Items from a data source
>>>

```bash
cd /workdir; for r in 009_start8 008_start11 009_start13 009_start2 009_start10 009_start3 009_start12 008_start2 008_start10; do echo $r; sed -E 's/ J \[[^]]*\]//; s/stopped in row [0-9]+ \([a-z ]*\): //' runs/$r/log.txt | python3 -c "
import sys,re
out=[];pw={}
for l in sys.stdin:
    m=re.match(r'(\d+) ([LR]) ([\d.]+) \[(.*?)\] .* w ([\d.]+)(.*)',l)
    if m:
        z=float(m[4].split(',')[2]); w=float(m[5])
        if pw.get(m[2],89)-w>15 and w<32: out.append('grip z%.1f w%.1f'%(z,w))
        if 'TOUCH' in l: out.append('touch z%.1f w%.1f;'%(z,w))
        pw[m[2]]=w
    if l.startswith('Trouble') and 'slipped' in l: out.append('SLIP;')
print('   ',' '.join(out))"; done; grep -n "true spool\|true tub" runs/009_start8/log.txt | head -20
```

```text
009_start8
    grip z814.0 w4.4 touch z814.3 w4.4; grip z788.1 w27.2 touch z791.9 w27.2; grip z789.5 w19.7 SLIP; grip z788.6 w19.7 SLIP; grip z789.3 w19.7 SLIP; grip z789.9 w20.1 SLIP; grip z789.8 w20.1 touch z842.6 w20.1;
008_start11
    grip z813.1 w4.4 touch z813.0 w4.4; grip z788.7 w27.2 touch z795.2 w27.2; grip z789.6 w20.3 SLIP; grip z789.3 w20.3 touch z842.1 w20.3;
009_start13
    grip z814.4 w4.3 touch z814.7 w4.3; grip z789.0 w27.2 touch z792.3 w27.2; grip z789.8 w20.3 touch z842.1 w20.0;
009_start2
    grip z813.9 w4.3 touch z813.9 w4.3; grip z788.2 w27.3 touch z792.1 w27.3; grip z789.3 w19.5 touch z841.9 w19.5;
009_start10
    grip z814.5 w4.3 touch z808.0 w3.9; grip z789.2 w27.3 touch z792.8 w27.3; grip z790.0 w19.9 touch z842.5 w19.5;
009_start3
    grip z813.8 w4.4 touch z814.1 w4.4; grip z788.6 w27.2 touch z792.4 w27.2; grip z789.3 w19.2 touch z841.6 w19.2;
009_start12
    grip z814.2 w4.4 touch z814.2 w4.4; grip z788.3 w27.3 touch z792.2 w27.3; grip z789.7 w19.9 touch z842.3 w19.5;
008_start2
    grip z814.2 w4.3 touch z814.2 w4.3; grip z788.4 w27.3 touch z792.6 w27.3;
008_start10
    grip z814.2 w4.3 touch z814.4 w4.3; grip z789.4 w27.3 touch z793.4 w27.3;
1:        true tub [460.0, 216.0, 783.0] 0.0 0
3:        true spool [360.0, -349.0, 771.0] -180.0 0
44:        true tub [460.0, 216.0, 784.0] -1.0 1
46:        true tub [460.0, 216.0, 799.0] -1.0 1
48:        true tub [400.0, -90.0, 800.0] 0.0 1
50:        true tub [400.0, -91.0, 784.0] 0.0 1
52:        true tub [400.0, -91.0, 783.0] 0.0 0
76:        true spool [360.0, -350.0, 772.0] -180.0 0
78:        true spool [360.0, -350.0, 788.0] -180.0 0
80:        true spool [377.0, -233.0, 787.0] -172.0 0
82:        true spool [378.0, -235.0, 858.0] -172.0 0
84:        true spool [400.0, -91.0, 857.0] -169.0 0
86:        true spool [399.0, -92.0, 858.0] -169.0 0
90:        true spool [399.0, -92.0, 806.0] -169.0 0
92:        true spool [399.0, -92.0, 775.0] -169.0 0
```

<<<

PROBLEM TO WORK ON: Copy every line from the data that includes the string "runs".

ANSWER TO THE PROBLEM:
cd /workdir; for r in 009_start8 008_start11 009_start13 009_start2 009_start10 009_start3 009_start12 008_start2 008_start10; do echo $r; sed -E 's/ J \[[^]]*\]//; s/stopped in row [0-9]+ \([a-z ]*\): //' runs/$r/log.txt | python3 -c "
print('   ',' '.join(out))"; done; grep -n "true spool\|true tub" runs/009_start8/log.txt | head -20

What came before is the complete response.